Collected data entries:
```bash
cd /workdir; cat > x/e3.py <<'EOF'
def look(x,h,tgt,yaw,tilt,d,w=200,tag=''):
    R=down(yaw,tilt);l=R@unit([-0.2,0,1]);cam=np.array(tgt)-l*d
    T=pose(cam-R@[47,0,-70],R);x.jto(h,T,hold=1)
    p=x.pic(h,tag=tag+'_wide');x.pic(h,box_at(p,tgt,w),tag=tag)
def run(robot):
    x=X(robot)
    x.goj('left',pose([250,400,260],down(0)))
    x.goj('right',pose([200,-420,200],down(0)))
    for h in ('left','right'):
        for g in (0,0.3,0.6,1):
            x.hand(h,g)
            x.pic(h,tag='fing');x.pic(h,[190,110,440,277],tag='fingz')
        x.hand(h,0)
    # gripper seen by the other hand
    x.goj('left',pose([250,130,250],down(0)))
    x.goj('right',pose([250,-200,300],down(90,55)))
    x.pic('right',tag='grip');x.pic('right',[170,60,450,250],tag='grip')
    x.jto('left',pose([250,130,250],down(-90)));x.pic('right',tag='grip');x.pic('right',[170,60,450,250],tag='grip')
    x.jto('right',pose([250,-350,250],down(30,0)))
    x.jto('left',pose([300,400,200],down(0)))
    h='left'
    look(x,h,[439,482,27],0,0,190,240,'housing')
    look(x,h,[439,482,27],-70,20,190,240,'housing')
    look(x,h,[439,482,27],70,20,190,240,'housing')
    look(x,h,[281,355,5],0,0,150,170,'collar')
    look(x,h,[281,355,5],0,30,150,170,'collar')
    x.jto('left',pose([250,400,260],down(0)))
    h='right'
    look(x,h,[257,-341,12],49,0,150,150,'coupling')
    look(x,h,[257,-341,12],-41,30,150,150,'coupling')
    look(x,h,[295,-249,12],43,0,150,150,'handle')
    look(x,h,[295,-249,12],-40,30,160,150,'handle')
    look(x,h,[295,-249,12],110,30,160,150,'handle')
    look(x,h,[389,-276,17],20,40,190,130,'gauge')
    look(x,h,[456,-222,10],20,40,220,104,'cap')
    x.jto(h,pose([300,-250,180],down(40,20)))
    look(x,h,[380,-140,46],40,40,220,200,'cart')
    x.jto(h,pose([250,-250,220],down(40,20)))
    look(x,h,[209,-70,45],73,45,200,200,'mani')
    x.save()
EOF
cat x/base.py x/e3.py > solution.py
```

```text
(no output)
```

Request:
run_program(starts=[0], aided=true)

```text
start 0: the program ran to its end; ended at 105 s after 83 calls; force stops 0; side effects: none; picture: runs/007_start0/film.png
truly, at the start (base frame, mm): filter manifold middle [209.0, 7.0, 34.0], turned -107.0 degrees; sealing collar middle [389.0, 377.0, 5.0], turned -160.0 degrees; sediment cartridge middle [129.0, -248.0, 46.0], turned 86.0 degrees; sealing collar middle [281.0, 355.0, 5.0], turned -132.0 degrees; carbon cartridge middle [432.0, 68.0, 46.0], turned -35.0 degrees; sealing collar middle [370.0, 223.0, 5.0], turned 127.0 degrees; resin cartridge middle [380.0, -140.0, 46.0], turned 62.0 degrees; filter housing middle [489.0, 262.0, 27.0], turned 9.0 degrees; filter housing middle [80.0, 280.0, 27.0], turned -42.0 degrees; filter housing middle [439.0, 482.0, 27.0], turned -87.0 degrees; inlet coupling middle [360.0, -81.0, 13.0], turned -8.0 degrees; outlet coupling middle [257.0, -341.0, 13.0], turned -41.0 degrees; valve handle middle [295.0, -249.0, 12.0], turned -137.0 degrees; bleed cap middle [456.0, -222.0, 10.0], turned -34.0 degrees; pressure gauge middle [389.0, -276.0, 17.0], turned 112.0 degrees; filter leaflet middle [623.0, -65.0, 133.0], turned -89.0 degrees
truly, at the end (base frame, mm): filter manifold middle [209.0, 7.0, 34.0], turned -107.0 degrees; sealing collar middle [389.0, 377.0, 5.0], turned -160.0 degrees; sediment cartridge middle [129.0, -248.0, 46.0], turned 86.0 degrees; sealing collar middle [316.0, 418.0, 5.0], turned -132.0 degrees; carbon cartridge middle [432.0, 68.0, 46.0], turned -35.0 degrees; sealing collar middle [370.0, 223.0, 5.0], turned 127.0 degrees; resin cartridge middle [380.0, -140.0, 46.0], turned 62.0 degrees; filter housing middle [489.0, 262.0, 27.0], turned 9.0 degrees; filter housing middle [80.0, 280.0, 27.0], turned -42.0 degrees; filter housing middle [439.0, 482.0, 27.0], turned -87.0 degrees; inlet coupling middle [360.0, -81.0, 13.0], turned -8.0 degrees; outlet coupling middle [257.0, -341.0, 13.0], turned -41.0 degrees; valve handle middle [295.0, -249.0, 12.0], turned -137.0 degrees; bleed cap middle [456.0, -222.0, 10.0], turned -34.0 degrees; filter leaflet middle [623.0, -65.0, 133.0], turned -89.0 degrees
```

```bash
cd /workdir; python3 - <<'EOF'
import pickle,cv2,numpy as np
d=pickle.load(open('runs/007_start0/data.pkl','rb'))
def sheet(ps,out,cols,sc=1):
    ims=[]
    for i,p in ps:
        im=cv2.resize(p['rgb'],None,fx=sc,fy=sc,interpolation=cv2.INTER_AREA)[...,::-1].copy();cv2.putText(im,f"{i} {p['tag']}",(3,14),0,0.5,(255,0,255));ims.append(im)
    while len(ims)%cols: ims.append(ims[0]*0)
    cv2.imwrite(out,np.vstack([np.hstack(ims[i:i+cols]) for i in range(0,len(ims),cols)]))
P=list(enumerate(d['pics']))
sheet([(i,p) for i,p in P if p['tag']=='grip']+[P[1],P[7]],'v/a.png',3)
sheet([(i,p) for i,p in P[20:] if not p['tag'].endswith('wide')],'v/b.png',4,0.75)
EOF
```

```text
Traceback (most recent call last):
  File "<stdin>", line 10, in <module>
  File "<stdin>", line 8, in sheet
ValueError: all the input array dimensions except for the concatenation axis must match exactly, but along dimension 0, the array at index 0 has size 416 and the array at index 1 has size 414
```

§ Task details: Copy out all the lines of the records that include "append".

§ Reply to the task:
        im=cv2.resize(p['rgb'],None,fx=sc,fy=sc,interpolation=cv2.INTER_AREA)[...,::-1].copy();cv2.putText(im,f"{i} {p['tag']}",(3,14),0,0.5,(255,0,255));ims.append(im)
    while len(ims)%cols: ims.append(ims[0]*0)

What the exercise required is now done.